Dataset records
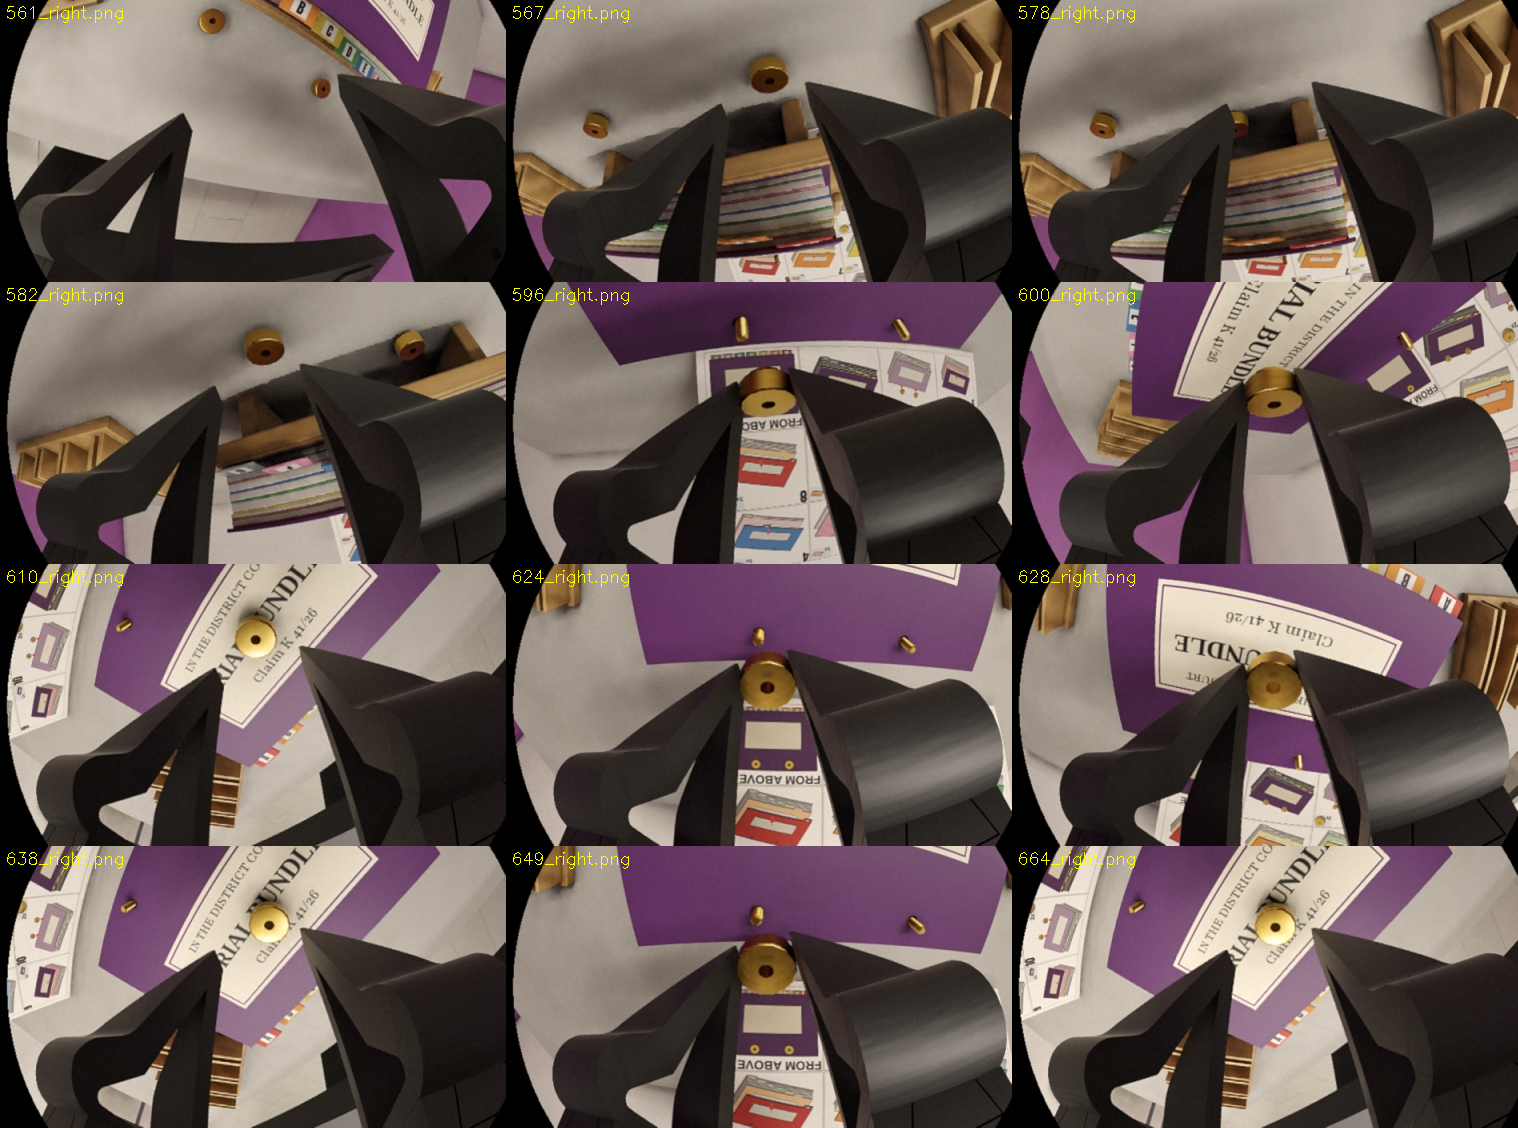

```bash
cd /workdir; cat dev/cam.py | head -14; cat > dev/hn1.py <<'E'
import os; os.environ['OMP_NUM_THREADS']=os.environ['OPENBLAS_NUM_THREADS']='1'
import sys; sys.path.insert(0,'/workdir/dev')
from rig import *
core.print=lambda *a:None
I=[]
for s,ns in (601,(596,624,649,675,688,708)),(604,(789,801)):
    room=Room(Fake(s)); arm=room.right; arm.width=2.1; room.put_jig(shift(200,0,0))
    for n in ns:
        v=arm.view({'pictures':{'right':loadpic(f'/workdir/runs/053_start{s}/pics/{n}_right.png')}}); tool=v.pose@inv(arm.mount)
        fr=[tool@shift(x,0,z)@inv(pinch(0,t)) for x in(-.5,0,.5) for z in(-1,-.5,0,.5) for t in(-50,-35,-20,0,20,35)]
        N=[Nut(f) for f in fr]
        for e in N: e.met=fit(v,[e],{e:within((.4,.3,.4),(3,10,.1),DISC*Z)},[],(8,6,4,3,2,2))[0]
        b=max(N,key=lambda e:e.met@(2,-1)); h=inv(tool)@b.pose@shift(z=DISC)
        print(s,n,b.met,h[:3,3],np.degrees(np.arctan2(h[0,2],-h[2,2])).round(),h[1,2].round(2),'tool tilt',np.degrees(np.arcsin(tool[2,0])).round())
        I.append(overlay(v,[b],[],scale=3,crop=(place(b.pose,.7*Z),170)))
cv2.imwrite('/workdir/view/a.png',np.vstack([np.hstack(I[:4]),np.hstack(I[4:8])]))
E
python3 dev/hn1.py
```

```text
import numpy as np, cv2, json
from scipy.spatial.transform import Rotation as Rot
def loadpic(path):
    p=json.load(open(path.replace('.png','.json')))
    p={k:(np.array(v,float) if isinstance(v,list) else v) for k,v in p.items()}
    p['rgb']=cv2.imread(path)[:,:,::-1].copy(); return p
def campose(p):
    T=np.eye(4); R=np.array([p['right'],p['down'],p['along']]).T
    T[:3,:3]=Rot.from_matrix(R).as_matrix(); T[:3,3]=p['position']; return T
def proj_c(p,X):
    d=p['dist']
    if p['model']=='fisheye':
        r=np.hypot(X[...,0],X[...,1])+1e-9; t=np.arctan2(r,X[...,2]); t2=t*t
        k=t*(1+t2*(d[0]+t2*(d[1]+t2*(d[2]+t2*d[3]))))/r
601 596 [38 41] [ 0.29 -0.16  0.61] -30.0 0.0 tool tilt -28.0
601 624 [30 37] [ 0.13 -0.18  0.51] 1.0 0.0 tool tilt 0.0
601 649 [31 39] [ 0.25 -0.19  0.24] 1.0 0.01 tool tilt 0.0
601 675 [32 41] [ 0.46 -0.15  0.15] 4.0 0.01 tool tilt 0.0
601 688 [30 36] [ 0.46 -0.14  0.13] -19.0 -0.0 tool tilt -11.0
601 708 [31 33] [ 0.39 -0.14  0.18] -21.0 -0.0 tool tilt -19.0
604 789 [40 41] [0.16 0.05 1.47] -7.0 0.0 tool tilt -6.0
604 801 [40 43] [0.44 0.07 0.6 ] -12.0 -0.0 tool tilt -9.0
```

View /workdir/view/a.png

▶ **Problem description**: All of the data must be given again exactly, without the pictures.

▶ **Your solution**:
```bash
cd /workdir; cat dev/cam.py | head -14; cat > dev/hn1.py <<'E'
import os; os.environ['OMP_NUM_THREADS']=os.environ['OPENBLAS_NUM_THREADS']='1'
import sys; sys.path.insert(0,'/workdir/dev')
from rig import *
core.print=lambda *a:None
I=[]
for s,ns in (601,(596,624,649,675,688,708)),(604,(789,801)):
    room=Room(Fake(s)); arm=room.right; arm.width=2.1; room.put_jig(shift(200,0,0))
    for n in ns:
        v=arm.view({'pictures':{'right':loadpic(f'/workdir/runs/053_start{s}/pics/{n}_right.png')}}); tool=v.pose@inv(arm.mount)
        fr=[tool@shift(x,0,z)@inv(pinch(0,t)) for x in(-.5,0,.5) for z in(-1,-.5,0,.5) for t in(-50,-35,-20,0,20,35)]
        N=[Nut(f) for f in fr]
        for e in N: e.met=fit(v,[e],{e:within((.4,.3,.4),(3,10,.1),DISC*Z)},[],(8,6,4,3,2,2))[0]
        b=max(N,key=lambda e:e.met@(2,-1)); h=inv(tool)@b.pose@shift(z=DISC)
        print(s,n,b.met,h[:3,3],np.degrees(np.arctan2(h[0,2],-h[2,2])).round(),h[1,2].round(2),'tool tilt',np.degrees(np.arcsin(tool[2,0])).round())
        I.append(overlay(v,[b],[],scale=3,crop=(place(b.pose,.7*Z),170)))
cv2.imwrite('/workdir/view/a.png',np.vstack([np.hstack(I[:4]),np.hstack(I[4:8])]))
E
python3 dev/hn1.py
```

```text
import numpy as np, cv2, json
from scipy.spatial.transform import Rotation as Rot
def loadpic(path):
    p=json.load(open(path.replace('.png','.json')))
    p={k:(np.array(v,float) if isinstance(v,list) else v) for k,v in p.items()}
    p['rgb']=cv2.imread(path)[:,:,::-1].copy(); return p
def campose(p):
    T=np.eye(4); R=np.array([p['right'],p['down'],p['along']]).T
    T[:3,:3]=Rot.from_matrix(R).as_matrix(); T[:3,3]=p['position']; return T
def proj_c(p,X):
    d=p['dist']
    if p['model']=='fisheye':
        r=np.hypot(X[...,0],X[...,1])+1e-9; t=np.arctan2(r,X[...,2]); t2=t*t
        k=t*(1+t2*(d[0]+t2*(d[1]+t2*(d[2]+t2*d[3]))))/r
601 596 [38 41] [ 0.29 -0.16  0.61] -30.0 0.0 tool tilt -28.0
601 624 [30 37] [ 0.13 -0.18  0.51] 1.0 0.0 tool tilt 0.0
601 649 [31 39] [ 0.25 -0.19  0.24] 1.0 0.01 tool tilt 0.0
601 675 [32 41] [ 0.46 -0.15  0.15] 4.0 0.01 tool tilt 0.0
601 688 [30 36] [ 0.46 -0.14  0.13] -19.0 -0.0 tool tilt -11.0
601 708 [31 33] [ 0.39 -0.14  0.18] -21.0 -0.0 tool tilt -19.0
604 789 [40 41] [0.16 0.05 1.47] -7.0 0.0 tool tilt -6.0
604 801 [40 43] [0.44 0.07 0.6 ] -12.0 -0.0 tool tilt -9.0
```

View /workdir/view/a.png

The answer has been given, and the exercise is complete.